SCBD Gelap Gulita 1 Jam, Dukung Pemprov DKI di Earth Day 2026
Uptodai.com - Aksi pemadaman lampu SCBD Earth Day menjadi sorotan utama di jantung bisnis Jakarta pada Sabtu malam (25/4/2026). Kawasan yang biasanya gemerlap dengan cahaya gedung pencakar langit ini mendadak gelap gulita selama satu jam penuh. Pemadaman serentak tersebut berlangsung mulai pukul 20.30 hingga 21.30 WIB sebagai bentuk kepedulian terhadap lingkungan global.
Langkah simbolis ini merupakan bagian dari peringatan Hari Bumi sedunia yang jatuh pada bulan April. Manajemen kawasan Sudirman Central Business District (SCBD) mengambil peran aktif dalam upaya menekan pemanasan global.
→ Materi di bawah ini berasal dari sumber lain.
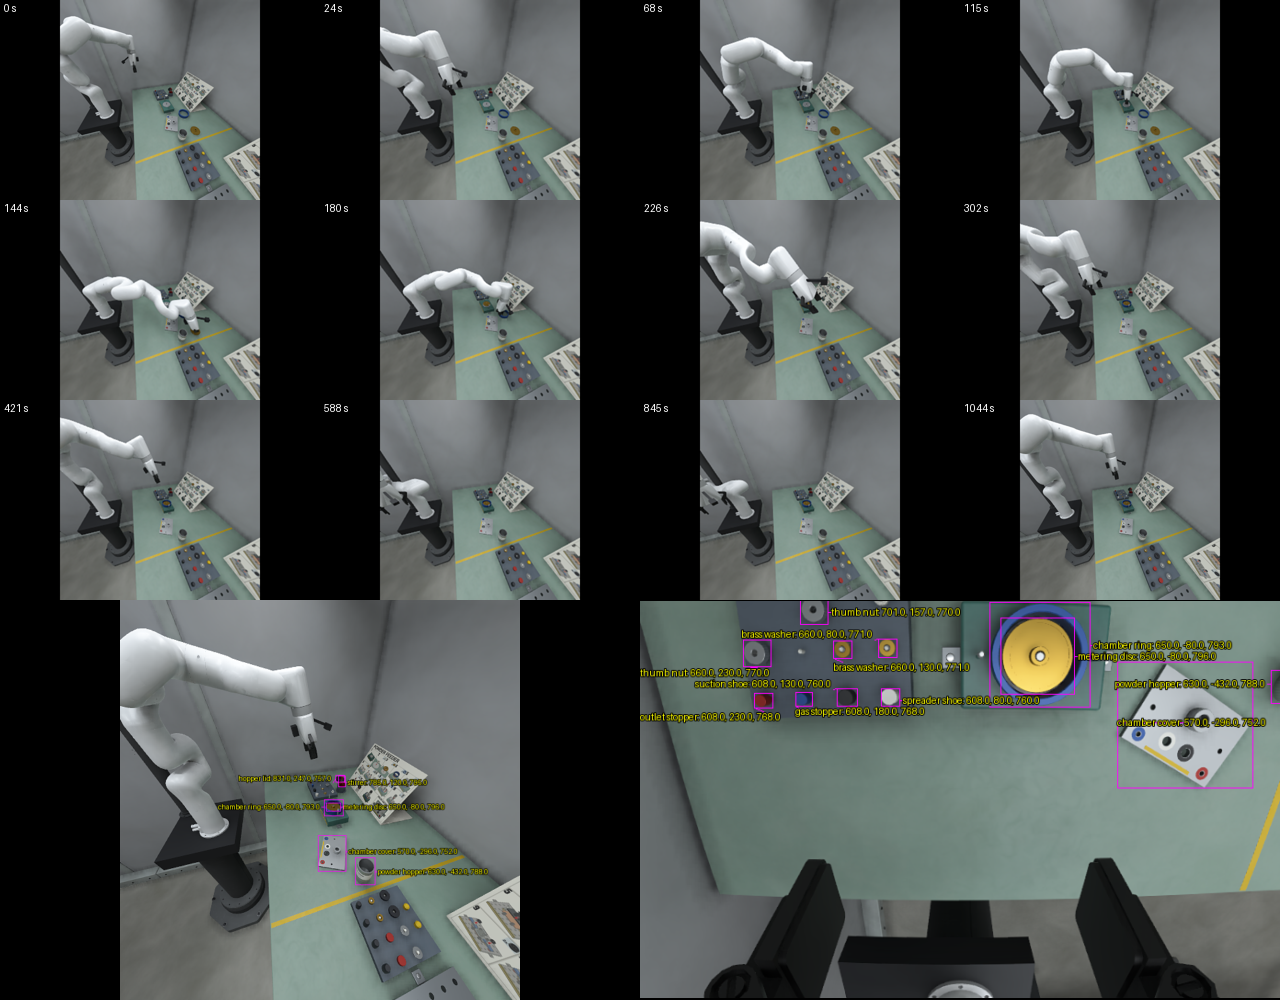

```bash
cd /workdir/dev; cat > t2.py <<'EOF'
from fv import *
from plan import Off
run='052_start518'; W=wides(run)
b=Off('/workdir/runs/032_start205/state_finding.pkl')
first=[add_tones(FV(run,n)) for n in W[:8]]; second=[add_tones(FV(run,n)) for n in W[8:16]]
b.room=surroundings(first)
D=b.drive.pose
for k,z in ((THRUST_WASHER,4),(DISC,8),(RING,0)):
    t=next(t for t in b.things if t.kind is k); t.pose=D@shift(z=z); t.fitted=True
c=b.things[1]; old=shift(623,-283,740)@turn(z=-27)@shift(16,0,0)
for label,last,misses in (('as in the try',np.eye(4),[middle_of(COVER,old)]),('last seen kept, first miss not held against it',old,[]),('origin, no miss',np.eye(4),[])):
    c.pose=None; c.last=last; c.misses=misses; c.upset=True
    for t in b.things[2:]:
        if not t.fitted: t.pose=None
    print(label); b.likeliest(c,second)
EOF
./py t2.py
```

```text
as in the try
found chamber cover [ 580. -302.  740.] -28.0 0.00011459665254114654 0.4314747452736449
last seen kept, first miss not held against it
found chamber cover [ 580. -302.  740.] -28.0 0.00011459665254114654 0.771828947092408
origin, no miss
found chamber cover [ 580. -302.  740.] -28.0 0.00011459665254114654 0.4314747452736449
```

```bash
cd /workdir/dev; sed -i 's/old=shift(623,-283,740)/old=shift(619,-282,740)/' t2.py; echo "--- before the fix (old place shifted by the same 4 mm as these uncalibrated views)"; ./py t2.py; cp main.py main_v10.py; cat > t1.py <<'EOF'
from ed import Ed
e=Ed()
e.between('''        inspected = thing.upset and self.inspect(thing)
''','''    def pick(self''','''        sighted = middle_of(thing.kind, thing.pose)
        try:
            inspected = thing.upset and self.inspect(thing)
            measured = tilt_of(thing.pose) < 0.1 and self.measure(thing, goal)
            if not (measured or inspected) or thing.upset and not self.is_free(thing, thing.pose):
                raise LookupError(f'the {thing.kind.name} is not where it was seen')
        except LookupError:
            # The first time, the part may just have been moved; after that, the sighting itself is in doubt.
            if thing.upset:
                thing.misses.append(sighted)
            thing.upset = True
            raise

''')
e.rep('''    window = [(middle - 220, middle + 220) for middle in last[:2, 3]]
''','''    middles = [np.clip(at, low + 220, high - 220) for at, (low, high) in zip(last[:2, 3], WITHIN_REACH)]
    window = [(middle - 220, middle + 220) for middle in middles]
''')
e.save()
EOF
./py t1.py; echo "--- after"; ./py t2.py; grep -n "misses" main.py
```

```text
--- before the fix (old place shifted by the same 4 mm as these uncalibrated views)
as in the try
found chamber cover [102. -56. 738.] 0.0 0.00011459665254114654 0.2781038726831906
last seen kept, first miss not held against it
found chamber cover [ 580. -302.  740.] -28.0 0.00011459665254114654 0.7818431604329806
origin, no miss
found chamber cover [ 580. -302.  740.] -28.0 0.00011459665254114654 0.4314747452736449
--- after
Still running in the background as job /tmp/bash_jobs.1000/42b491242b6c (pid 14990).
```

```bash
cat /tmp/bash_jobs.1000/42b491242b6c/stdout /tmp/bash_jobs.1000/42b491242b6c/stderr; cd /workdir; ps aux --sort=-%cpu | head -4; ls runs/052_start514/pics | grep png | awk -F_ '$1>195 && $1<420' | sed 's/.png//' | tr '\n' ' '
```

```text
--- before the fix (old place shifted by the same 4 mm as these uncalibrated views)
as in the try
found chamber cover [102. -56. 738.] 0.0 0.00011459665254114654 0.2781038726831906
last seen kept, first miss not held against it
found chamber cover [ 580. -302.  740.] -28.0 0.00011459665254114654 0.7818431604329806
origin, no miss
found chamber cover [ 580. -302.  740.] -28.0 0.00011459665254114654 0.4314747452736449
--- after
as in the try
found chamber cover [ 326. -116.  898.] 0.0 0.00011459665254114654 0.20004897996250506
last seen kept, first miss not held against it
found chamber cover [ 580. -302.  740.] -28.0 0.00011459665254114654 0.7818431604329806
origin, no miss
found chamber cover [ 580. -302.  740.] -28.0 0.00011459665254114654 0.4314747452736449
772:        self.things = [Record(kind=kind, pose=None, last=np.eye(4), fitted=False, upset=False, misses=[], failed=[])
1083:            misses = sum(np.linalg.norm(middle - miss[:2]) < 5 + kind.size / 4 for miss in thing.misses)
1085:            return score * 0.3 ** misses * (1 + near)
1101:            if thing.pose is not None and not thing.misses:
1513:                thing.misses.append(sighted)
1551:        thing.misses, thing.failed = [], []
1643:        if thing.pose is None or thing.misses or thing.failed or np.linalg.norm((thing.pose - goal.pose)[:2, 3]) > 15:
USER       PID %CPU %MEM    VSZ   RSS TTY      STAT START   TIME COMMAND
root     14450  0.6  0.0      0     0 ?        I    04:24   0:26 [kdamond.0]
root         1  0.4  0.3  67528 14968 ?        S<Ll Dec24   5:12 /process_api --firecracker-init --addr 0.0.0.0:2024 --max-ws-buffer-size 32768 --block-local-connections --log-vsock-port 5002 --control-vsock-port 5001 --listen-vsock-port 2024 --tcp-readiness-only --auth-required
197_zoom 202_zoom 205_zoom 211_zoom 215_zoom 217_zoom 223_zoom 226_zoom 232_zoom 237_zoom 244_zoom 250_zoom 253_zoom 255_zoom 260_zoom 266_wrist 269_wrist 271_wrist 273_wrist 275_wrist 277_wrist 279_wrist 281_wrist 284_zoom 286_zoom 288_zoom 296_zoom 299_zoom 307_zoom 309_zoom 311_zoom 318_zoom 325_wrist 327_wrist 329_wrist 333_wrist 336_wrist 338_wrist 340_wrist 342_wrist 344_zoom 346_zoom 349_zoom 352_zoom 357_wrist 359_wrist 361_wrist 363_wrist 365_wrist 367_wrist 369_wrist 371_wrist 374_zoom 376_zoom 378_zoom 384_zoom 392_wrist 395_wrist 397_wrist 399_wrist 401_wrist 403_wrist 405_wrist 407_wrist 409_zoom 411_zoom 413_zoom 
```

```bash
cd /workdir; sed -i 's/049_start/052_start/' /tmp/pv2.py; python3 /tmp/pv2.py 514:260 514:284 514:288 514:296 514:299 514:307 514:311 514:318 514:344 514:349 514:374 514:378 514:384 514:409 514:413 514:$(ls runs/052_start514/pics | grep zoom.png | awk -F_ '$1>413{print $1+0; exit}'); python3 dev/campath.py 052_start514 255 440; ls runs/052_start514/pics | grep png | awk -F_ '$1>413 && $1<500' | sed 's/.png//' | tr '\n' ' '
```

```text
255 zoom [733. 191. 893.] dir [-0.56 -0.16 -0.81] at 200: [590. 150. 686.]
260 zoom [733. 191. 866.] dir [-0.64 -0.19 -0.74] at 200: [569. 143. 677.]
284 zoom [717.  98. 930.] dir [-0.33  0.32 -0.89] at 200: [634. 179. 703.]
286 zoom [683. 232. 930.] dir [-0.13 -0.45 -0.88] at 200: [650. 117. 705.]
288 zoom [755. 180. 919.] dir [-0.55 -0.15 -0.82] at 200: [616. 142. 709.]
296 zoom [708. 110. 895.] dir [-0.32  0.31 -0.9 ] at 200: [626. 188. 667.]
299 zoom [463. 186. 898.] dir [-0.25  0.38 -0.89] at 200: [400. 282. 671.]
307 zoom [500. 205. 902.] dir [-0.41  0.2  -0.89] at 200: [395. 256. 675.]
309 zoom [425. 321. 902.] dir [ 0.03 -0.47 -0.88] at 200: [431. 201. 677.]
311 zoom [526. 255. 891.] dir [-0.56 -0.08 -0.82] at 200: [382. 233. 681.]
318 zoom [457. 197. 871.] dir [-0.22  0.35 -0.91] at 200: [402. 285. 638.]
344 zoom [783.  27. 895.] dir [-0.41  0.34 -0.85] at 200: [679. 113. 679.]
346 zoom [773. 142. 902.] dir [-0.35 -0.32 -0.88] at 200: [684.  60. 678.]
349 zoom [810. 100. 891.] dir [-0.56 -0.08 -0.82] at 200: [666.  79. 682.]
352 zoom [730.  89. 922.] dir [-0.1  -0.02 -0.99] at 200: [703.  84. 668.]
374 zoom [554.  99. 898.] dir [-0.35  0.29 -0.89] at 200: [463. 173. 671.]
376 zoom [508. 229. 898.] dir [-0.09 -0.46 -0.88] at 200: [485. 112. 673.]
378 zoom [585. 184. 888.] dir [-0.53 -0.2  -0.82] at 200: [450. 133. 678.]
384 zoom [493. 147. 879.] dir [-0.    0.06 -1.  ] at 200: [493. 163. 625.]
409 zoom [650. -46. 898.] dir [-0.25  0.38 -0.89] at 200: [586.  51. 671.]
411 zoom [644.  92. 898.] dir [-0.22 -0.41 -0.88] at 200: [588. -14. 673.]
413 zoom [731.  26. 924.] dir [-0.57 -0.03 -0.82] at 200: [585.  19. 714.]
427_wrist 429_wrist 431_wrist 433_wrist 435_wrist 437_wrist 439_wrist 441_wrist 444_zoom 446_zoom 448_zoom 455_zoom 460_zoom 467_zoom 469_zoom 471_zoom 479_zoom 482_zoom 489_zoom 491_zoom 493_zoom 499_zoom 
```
Selain itu, kegiatan ini menjadi bentuk dukungan nyata terhadap inisiatif Pemprov DKI Jakarta dalam mengurangi beban energi listrik di ibu kota.
Pemerintah Provinsi DKI Jakarta memang gencar mengajak para pelaku usaha dan seluruh lapisan masyarakat untuk berpartisipasi dalam penghematan energi. Melalui pengurangan penggunaan listrik secara kolektif, Jakarta berupaya menurunkan angka emisi karbon secara signifikan. SCBD sebagai ikon kawasan bisnis modern menjadi pionir dalam mengimplementasikan kebijakan ramah lingkungan tersebut.
Komitmen PT Danayasa Arthatama dalam Pelestarian Lingkungan
Sebagai pengelola resmi kawasan, PT Danayasa Arthatama memastikan pemadaman lampu mencakup berbagai titik strategis. Pemadaman ini meliputi lampu luar gedung perkantoran, papan reklame elektronik, hingga area komersial yang biasanya terang benderang. Fasilitas publik di sepanjang jalur pedestrian SCBD juga ikut diredupkan selama durasi satu jam tersebut.
Direktur PT Danayasa Arthatama, Ariefin Surjawirawan, mengungkapkan bahwa partisipasi ini adalah wujud komitmen berkelanjutan perusahaan. Pihaknya ingin mengintegrasikan prinsip bisnis hijau ke dalam operasional harian di kawasan elit tersebut. Menurutnya, momentum Earth Day harus menjadi titik balik bagi kesadaran kolektif para penghuni gedung.
Ariefin juga menekankan pentingnya peran serta seluruh tenant dan pekerja di lingkungan SCBD. Ia mengajak semua pihak untuk mulai mengambil langkah kecil namun berdampak besar bagi masa depan bumi. Mematikan lampu bukan sekadar ritual tahunan, melainkan simbol kepedulian terhadap krisis iklim yang semakin nyata.
Sinergi Artha Graha Network dan Dampak Penghematan Energi
Kegiatan ini tidak berdiri sendiri karena melibatkan berbagai unit usaha di bawah naungan Artha Graha Network. Melalui program Corporate Social Safety Responsibility (CSSR), Artha Graha Peduli turut mengawal jalannya aksi hemat energi ini. Sinergi antar gedung di kawasan ini menciptakan dampak visual yang kuat bagi masyarakat yang melintas di area Sudirman.
Meskipun durasi pemadaman hanya berlangsung selama 60 menit, pesan yang tersampaikan sangat mendalam bagi warga Jakarta. Efisiensi energi menjadi kunci utama dalam menghadapi tantangan krisis energi global yang membayangi banyak negara. Pemadaman lampu SCBD Earth Day diharapkan mampu menginspirasi kawasan bisnis lain di Indonesia untuk melakukan hal serupa.
Lebih jauh lagi, aksi ini diharapkan memicu perubahan gaya hidup berkelanjutan di kalangan masyarakat urban. Kebiasaan menghemat listrik, mengurangi produksi limbah, dan menggunakan sumber daya secara bijak harus menjadi budaya baru. Dengan demikian, target net zero emission yang dicanangkan pemerintah dapat tercapai lebih cepat melalui kolaborasi sektor swasta dan publik.
Ke depannya, SCBD berkomitmen untuk terus mengevaluasi penggunaan energi di seluruh area operasional mereka. Penggunaan teknologi lampu hemat energi dan sistem manajemen gedung pintar menjadi agenda prioritas perusahaan. Langkah ini mempertegas posisi SCBD bukan hanya sebagai pusat ekonomi, tetapi juga kawasan yang peduli pada keberlangsungan ekosistem lingkungan.